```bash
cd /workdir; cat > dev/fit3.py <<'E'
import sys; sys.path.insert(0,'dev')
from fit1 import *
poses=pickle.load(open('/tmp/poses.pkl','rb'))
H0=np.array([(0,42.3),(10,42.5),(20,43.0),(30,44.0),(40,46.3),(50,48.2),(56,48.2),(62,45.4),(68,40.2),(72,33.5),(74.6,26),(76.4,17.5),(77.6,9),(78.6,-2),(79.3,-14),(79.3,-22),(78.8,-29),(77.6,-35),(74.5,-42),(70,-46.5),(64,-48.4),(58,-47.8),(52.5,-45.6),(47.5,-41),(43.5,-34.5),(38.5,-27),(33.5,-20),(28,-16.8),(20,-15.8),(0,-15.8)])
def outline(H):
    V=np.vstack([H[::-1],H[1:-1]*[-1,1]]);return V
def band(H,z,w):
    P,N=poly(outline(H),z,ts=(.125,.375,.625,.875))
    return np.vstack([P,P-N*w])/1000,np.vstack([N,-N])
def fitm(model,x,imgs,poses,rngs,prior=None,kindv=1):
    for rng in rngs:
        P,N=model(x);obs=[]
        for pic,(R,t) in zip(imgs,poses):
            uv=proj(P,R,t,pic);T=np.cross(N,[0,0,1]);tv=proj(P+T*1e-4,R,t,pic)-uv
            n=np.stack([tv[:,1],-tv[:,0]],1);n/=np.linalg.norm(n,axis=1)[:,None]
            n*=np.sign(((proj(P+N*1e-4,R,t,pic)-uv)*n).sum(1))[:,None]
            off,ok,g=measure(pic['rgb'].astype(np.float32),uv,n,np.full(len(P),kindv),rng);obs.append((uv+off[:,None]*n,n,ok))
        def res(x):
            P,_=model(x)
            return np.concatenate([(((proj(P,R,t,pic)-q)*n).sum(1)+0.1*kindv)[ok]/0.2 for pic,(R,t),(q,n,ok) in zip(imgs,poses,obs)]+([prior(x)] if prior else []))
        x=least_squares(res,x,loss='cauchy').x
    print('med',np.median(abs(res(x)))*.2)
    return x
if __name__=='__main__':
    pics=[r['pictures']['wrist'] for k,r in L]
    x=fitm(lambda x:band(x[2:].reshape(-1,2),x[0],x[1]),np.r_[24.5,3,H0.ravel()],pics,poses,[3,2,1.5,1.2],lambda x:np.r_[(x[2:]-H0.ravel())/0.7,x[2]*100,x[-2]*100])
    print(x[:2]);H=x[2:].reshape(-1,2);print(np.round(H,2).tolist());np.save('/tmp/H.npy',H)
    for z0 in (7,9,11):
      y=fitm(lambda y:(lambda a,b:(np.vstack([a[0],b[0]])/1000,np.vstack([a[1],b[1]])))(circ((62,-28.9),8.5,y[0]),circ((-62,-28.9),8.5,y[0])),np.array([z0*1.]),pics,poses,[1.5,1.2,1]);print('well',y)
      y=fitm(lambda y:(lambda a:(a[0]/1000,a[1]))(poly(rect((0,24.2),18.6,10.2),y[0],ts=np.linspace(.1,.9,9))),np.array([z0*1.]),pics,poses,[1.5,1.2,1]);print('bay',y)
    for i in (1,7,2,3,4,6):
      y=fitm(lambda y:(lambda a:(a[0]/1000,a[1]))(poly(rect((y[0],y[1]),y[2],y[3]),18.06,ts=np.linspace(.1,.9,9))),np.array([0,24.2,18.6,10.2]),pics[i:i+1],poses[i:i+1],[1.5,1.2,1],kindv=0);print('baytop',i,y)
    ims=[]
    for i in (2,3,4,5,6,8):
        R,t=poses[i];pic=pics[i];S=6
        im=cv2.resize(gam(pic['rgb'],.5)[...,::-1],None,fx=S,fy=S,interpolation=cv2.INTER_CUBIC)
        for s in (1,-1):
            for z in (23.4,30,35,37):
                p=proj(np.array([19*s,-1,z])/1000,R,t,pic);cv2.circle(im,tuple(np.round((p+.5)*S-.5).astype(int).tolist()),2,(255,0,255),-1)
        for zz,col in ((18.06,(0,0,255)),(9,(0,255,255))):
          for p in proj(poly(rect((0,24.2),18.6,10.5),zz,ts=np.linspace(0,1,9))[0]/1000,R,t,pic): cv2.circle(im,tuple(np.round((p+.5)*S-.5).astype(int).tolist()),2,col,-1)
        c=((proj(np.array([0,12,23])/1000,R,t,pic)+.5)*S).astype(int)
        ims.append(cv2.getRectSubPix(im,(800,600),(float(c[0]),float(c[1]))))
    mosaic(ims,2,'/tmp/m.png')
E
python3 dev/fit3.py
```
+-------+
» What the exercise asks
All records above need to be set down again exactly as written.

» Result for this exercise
```bash
cd /workdir; cat > dev/fit3.py <<'E'
import sys; sys.path.insert(0,'dev')
from fit1 import *
poses=pickle.load(open('/tmp/poses.pkl','rb'))
H0=np.array([(0,42.3),(10,42.5),(20,43.0),(30,44.0),(40,46.3),(50,48.2),(56,48.2),(62,45.4),(68,40.2),(72,33.5),(74.6,26),(76.4,17.5),(77.6,9),(78.6,-2),(79.3,-14),(79.3,-22),(78.8,-29),(77.6,-35),(74.5,-42),(70,-46.5),(64,-48.4),(58,-47.8),(52.5,-45.6),(47.5,-41),(43.5,-34.5),(38.5,-27),(33.5,-20),(28,-16.8),(20,-15.8),(0,-15.8)])
def outline(H):
    V=np.vstack([H[::-1],H[1:-1]*[-1,1]]);return V
def band(H,z,w):
    P,N=poly(outline(H),z,ts=(.125,.375,.625,.875))
    return np.vstack([P,P-N*w])/1000,np.vstack([N,-N])
def fitm(model,x,imgs,poses,rngs,prior=None,kindv=1):
    for rng in rngs:
        P,N=model(x);obs=[]
        for pic,(R,t) in zip(imgs,poses):
            uv=proj(P,R,t,pic);T=np.cross(N,[0,0,1]);tv=proj(P+T*1e-4,R,t,pic)-uv
            n=np.stack([tv[:,1],-tv[:,0]],1);n/=np.linalg.norm(n,axis=1)[:,None]
            n*=np.sign(((proj(P+N*1e-4,R,t,pic)-uv)*n).sum(1))[:,None]
            off,ok,g=measure(pic['rgb'].astype(np.float32),uv,n,np.full(len(P),kindv),rng);obs.append((uv+off[:,None]*n,n,ok))
        def res(x):
            P,_=model(x)
            return np.concatenate([(((proj(P,R,t,pic)-q)*n).sum(1)+0.1*kindv)[ok]/0.2 for pic,(R,t),(q,n,ok) in zip(imgs,poses,obs)]+([prior(x)] if prior else []))
        x=least_squares(res,x,loss='cauchy').x
    print('med',np.median(abs(res(x)))*.2)
    return x
if __name__=='__main__':
    pics=[r['pictures']['wrist'] for k,r in L]
    x=fitm(lambda x:band(x[2:].reshape(-1,2),x[0],x[1]),np.r_[24.5,3,H0.ravel()],pics,poses,[3,2,1.5,1.2],lambda x:np.r_[(x[2:]-H0.ravel())/0.7,x[2]*100,x[-2]*100])
    print(x[:2]);H=x[2:].reshape(-1,2);print(np.round(H,2).tolist());np.save('/tmp/H.npy',H)
    for z0 in (7,9,11):
      y=fitm(lambda y:(lambda a,b:(np.vstack([a[0],b[0]])/1000,np.vstack([a[1],b[1]])))(circ((62,-28.9),8.5,y[0]),circ((-62,-28.9),8.5,y[0])),np.array([z0*1.]),pics,poses,[1.5,1.2,1]);print('well',y)
      y=fitm(lambda y:(lambda a:(a[0]/1000,a[1]))(poly(rect((0,24.2),18.6,10.2),y[0],ts=np.linspace(.1,.9,9))),np.array([z0*1.]),pics,poses,[1.5,1.2,1]);print('bay',y)
    for i in (1,7,2,3,4,6):
      y=fitm(lambda y:(lambda a:(a[0]/1000,a[1]))(poly(rect((y[0],y[1]),y[2],y[3]),18.06,ts=np.linspace(.1,.9,9))),np.array([0,24.2,18.6,10.2]),pics[i:i+1],poses[i:i+1],[1.5,1.2,1],kindv=0);print('baytop',i,y)
    ims=[]
    for i in (2,3,4,5,6,8):
        R,t=poses[i];pic=pics[i];S=6
        im=cv2.resize(gam(pic['rgb'],.5)[...,::-1],None,fx=S,fy=S,interpolation=cv2.INTER_CUBIC)
        for s in (1,-1):
            for z in (23.4,30,35,37):
                p=proj(np.array([19*s,-1,z])/1000,R,t,pic);cv2.circle(im,tuple(np.round((p+.5)*S-.5).astype(int).tolist()),2,(255,0,255),-1)
        for zz,col in ((18.06,(0,0,255)),(9,(0,255,255))):
          for p in proj(poly(rect((0,24.2),18.6,10.5),zz,ts=np.linspace(0,1,9))[0]/1000,R,t,pic): cv2.circle(im,tuple(np.round((p+.5)*S-.5).astype(int).tolist()),2,col,-1)
        c=((proj(np.array([0,12,23])/1000,R,t,pic)+.5)*S).astype(int)
        ims.append(cv2.getRectSubPix(im,(800,600),(float(c[0]),float(c[1]))))
    mosaic(ims,2,'/tmp/m.png')
E
python3 dev/fit3.py
```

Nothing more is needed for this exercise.